Finance Minister Constantinos Petrides expressed the government’s disappointment at parliament’s decision to freeze property foreclosures until the end of October, despite repeated warnings.
On Thursday, MPs amended laws governing the transfer and mortgage of immovable property, extending a freeze on foreclosures to October 31.
Commenting on the development, Petrides expressed “great disappointment”.
It is the latest in a series of such extensions, with the initial freeze on foreclosures dating back to August 2021, which were imposed as borrowers came under pressure from COVID-19 lockdowns.
The government warned the House not to extend the freeze as it would disrupt banks’ ability to reduce the stock of non-performing loans (NPLs) on their books.
The majority of MPs voted in favour of the extension by 34 to 14, arguing that they wanted to protect homeowners amid an economic slump.
The halt involves properties registered as the owner’s primary home, valued at up to €350,000, business premises where annual turnover does not exceed €750,000, or parcels of land valued at €100,000 or less.
In a statement, Petrides said the move foils the good work achieved by the passage of two other bills relating to debtors.

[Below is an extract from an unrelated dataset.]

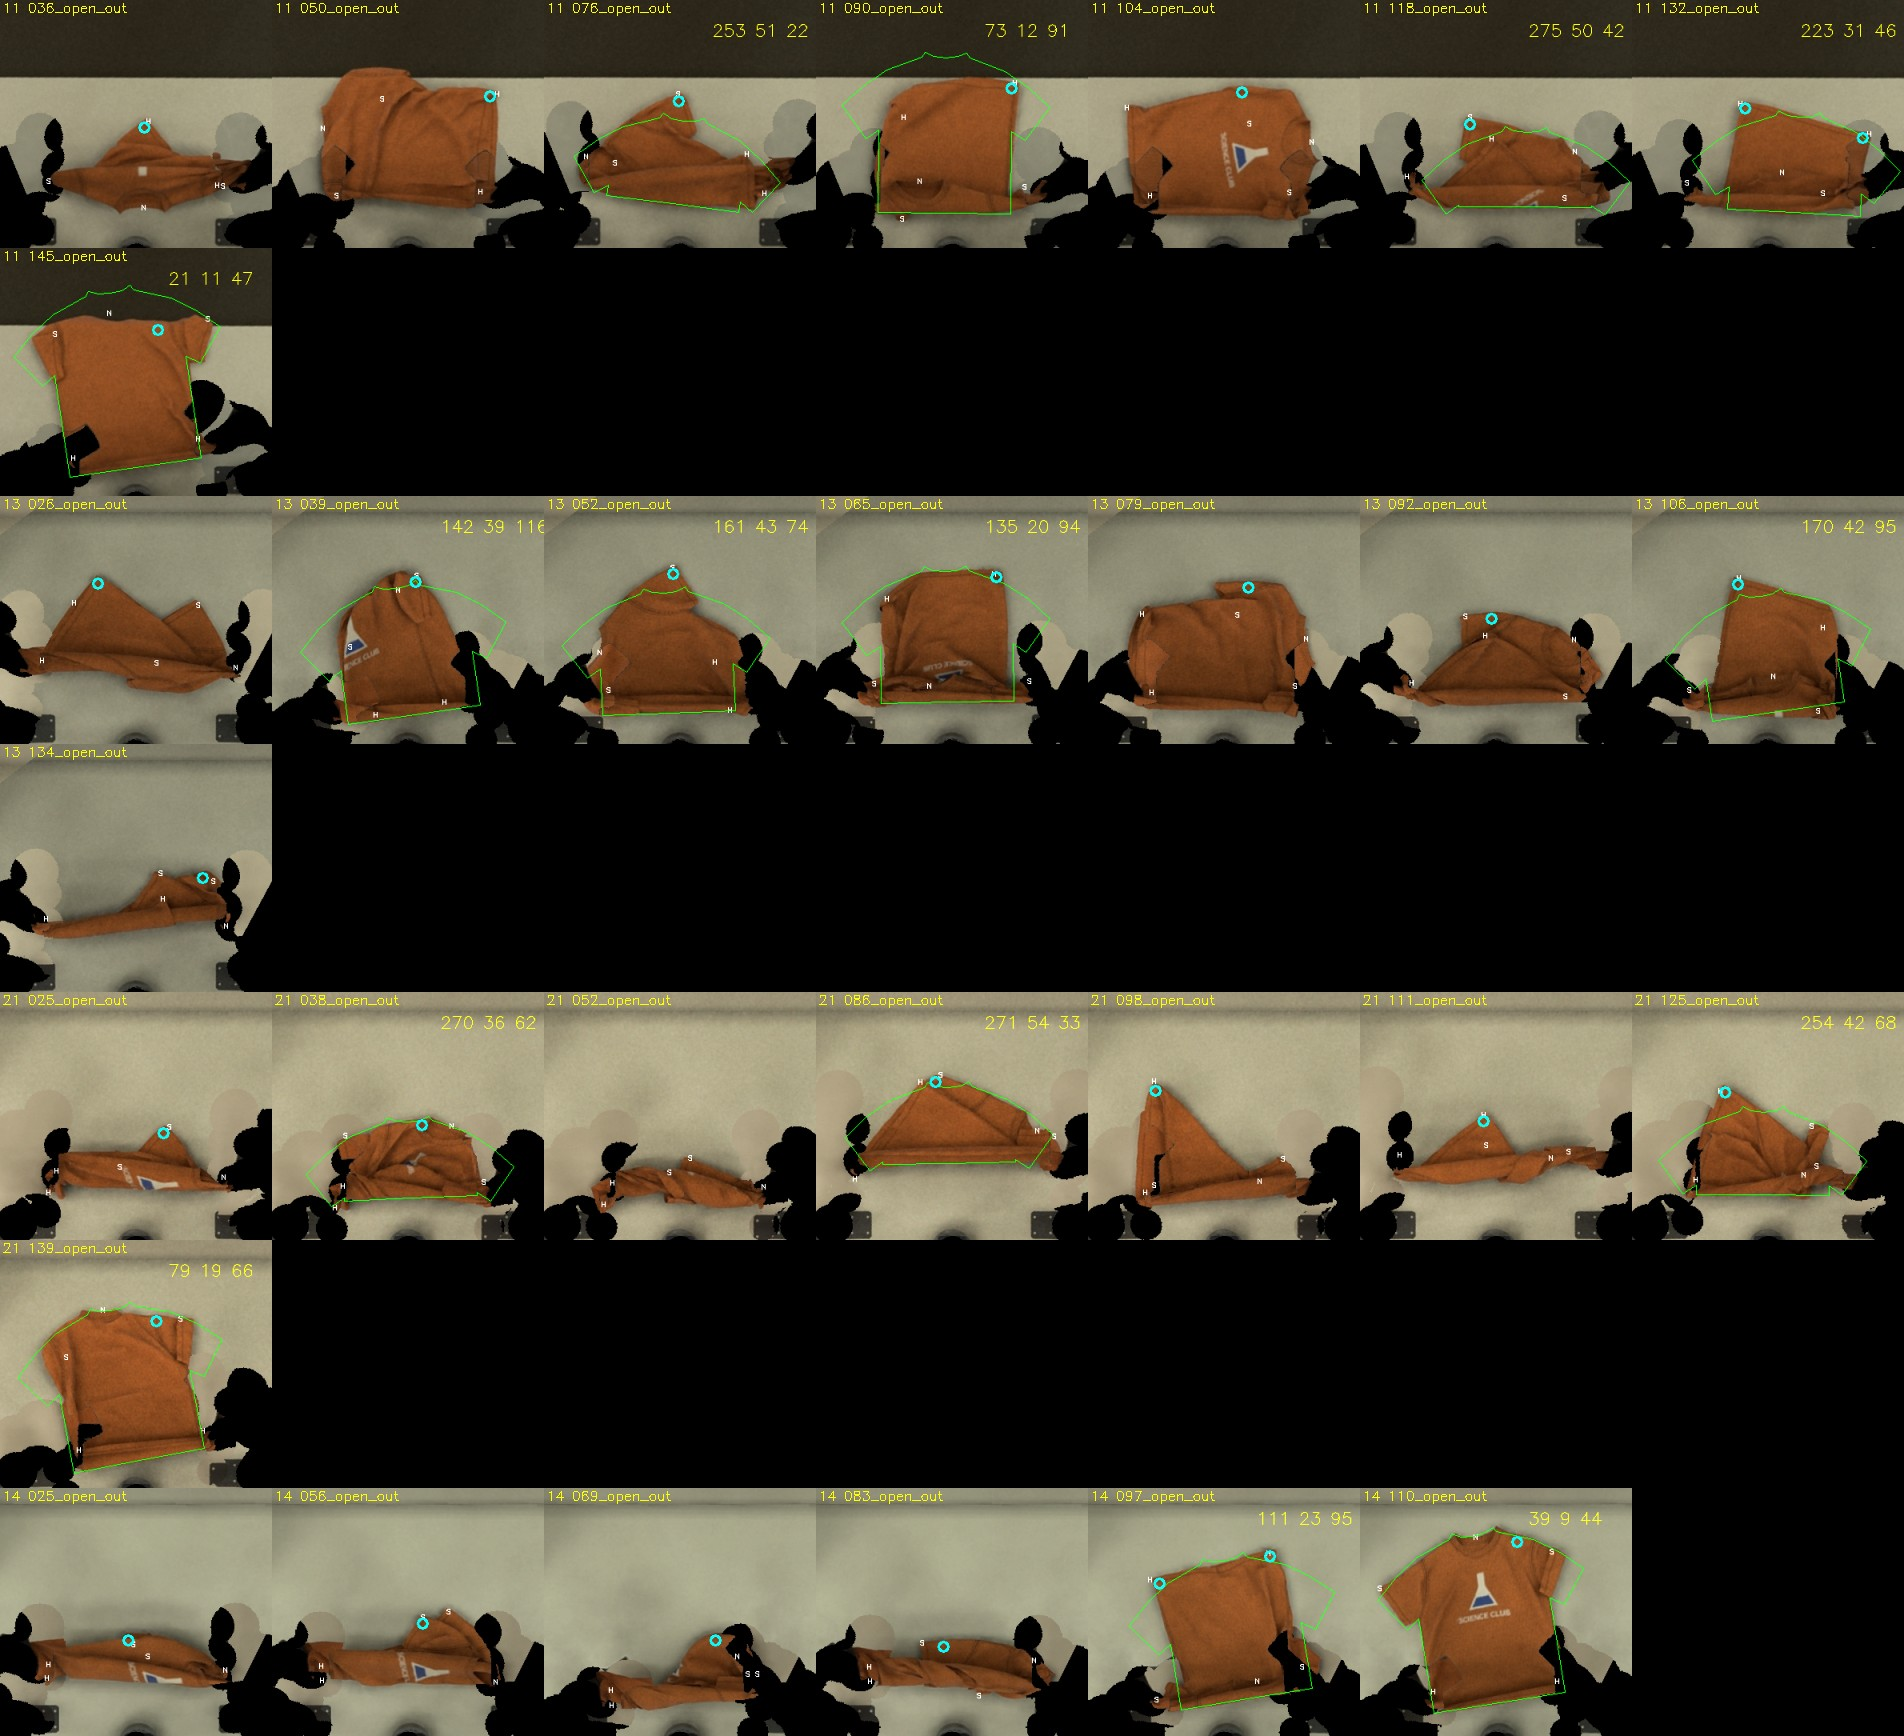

These bills allow credit acquiring companies’ to access debtors’ financial information, argued to be crucial for unlocking Cyprus’ access to an €85 mln tranche from the EU’s Recovery and Resilience Fund.
Petrides attributed the House’s stance to populism ahead of the Presidential Elections in February 2023.
“This comes at a particularly difficult time when the economy faces international crisis; at a time when any downgrade of the Cypriot economy’s credit rating could spell disaster.”
He argued that he could not see the rationale behind MPs’ insistence on the foreclosure freeze, as the government has rolled out various schemes to protect primary homeowners who have defaulted on their mortgages.
“Suspending foreclosures at this crucial period also endangers the rollout of the much-anticipated ‘Mortgage to Rent’ scheme.
“The €400 mln scheme aims at protecting primary residences of vulnerable households including the non-viable debtors under the ‘Estia’ programme, EU approval of the scheme depends on the effectiveness of the framework providing for foreclosures.”